Abstract

Alice’s Adventures in Wonderland (1865) was translated in Italy for the first time in 1872 by Teodorico Pietrocòla Rossetti. Since then, it has found fruitful ground in the so-called “creative transposition” (Jakobson, 2002), which makes use of the creative channel to communicate with a lay public that relies on rewritings to approach classic texts (Lefevere, 1992). Rewriters include translators and people who manipulate source texts for economic, political or social reasons. Their work is evidence of the evolution of literature as it brings classic texts down to the level of the common reader, ensuring their survival through time.
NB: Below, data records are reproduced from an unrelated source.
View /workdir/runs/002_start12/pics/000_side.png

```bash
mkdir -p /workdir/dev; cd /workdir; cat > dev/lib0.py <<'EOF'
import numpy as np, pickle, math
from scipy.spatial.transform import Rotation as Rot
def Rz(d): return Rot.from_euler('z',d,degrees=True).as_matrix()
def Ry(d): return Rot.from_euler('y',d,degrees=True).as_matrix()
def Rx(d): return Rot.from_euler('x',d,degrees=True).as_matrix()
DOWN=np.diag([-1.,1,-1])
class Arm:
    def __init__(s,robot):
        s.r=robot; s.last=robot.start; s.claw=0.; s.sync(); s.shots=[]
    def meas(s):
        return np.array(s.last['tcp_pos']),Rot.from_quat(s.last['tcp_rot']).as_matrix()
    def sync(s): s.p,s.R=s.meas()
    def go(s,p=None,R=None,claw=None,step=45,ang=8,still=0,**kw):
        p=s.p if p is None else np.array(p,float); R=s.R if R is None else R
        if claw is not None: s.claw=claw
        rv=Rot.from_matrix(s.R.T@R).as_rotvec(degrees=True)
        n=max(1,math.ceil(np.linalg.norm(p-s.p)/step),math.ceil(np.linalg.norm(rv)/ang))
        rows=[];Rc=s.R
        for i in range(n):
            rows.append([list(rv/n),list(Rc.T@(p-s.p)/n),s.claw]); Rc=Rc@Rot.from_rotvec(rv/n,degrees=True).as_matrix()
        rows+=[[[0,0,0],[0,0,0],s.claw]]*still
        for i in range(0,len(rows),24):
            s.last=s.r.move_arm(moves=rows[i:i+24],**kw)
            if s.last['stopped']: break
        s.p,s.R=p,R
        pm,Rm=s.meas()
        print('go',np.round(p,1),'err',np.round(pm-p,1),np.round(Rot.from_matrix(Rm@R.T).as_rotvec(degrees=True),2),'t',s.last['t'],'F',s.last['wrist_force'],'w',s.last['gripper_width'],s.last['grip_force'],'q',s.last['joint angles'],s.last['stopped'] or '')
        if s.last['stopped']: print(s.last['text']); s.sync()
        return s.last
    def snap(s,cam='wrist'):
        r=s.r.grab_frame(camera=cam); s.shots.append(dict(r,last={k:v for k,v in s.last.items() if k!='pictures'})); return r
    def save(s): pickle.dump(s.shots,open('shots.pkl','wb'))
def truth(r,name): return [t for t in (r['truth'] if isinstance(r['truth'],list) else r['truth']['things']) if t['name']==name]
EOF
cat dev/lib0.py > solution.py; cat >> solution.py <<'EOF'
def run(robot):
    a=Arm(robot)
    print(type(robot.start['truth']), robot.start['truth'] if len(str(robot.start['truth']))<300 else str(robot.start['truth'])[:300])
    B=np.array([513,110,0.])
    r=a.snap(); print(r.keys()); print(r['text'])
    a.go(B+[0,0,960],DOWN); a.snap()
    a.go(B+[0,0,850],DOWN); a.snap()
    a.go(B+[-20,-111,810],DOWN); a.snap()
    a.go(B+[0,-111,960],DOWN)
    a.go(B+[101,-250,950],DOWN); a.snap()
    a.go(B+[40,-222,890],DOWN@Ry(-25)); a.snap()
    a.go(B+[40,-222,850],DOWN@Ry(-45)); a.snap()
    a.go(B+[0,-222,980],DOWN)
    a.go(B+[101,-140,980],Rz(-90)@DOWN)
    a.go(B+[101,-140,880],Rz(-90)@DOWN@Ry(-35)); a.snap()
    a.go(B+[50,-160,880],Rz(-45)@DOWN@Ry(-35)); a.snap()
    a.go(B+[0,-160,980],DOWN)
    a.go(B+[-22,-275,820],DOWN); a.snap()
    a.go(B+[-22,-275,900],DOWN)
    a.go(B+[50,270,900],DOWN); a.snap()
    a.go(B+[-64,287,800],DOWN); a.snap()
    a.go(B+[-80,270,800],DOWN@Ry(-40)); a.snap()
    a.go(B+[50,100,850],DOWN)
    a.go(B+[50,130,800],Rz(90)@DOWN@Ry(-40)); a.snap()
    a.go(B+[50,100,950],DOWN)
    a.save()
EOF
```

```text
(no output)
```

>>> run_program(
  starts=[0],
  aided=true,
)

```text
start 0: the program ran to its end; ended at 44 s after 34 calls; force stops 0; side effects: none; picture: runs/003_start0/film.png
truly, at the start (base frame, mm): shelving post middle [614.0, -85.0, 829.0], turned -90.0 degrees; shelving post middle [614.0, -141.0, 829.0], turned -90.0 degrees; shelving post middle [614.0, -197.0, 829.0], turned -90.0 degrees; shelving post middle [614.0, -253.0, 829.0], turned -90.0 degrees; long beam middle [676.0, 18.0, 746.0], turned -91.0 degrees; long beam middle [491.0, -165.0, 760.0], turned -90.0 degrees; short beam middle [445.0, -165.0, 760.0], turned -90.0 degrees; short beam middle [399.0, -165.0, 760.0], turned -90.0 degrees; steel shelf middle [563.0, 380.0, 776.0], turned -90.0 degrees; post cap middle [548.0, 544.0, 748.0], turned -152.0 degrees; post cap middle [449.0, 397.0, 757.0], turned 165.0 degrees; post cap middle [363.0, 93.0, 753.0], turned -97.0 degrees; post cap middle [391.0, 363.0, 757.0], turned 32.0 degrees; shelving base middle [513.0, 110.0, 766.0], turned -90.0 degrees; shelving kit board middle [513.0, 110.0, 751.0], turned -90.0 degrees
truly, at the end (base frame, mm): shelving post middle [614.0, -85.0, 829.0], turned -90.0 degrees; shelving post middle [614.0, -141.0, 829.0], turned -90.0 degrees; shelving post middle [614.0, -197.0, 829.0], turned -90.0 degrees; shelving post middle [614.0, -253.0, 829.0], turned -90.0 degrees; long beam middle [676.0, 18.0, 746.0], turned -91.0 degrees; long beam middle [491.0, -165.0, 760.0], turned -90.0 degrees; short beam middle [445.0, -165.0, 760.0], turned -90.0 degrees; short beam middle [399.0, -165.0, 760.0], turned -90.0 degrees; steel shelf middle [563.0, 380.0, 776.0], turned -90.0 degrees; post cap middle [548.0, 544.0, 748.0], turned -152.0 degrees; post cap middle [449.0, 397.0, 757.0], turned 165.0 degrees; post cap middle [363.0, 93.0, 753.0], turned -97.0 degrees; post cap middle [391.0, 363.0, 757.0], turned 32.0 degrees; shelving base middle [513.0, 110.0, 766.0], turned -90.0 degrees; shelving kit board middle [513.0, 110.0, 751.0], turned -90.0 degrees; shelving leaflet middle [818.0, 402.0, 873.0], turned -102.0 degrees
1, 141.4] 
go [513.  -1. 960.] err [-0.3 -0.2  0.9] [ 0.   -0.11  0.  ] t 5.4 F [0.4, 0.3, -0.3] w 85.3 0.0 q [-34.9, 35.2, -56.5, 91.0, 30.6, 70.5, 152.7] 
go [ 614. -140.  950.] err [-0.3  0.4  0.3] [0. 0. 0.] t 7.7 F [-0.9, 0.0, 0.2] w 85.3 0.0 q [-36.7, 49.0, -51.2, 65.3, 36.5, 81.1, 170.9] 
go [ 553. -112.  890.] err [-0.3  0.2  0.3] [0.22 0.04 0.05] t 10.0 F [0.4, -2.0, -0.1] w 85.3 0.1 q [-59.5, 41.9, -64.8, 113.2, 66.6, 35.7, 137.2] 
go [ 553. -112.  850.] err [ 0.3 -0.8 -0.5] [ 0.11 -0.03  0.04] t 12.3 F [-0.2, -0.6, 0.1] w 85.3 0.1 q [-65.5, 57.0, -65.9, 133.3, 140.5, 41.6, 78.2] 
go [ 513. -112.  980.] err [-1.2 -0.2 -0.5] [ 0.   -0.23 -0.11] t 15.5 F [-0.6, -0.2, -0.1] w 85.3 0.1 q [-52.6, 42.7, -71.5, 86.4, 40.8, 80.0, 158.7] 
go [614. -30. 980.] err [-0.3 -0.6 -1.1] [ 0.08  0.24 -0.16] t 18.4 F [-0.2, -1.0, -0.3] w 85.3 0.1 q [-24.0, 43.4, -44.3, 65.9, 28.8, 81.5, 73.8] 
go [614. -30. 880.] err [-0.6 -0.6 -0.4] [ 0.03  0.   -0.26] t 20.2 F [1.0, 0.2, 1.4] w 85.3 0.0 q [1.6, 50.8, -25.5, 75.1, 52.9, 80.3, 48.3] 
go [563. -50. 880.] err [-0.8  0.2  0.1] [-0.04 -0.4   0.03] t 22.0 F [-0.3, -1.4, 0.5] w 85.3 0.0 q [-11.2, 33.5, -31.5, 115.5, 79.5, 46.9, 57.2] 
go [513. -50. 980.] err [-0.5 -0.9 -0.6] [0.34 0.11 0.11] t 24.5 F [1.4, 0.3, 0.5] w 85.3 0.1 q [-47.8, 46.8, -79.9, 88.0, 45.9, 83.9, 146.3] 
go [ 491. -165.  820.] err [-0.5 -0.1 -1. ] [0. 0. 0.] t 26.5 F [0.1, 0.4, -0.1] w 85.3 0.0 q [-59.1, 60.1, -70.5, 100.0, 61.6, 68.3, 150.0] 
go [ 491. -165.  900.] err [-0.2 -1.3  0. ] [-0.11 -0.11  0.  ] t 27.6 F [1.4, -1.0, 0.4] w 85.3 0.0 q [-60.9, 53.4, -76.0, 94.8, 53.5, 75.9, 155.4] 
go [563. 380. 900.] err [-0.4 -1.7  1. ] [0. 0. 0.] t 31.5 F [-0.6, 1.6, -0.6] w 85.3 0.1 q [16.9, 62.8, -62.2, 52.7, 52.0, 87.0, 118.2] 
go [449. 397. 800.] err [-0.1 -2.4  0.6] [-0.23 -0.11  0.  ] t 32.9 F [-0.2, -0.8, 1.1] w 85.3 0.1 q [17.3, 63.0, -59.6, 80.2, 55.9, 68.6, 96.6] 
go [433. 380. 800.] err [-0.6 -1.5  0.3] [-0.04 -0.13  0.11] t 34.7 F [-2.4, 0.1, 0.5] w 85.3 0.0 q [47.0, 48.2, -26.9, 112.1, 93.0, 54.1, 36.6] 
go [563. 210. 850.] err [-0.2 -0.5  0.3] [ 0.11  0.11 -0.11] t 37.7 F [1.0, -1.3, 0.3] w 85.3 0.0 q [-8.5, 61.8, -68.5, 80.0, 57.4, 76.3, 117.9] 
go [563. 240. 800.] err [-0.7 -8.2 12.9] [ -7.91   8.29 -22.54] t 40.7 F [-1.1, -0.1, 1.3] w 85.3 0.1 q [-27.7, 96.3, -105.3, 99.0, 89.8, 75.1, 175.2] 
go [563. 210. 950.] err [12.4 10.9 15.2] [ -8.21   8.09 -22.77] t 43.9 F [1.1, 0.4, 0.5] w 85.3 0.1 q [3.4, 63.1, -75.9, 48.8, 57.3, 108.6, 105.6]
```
Alice, a mixture of narrative voice and nonsense poetry, survives through the rewritings aimed at a young public. This paper explores poetry in selected translations of Alice’s Adventures in Wonderland, including Donatella Ziliotto’s translation published by Salani in 2010, Masolino D’Amico’s translation in the children’s literature series of classics published by BUR Ragazzi in 2016, and the modernized re-edition of Silvio Spaventa Filippi’s translation first published in 1913, distributed in a new book series in 2013. The translations analysed have all been published between 1991 and 2016 by different translators and publishing houses. This selection allowed for a mixed methodology of analysis delving into the paratext and poetic language, in order to compare rhythm, structure and rhyme, looking for common aspects but especially divergent approaches as a mark of creativity wishing to release the potential of the poetic verse and mediate it for young readers.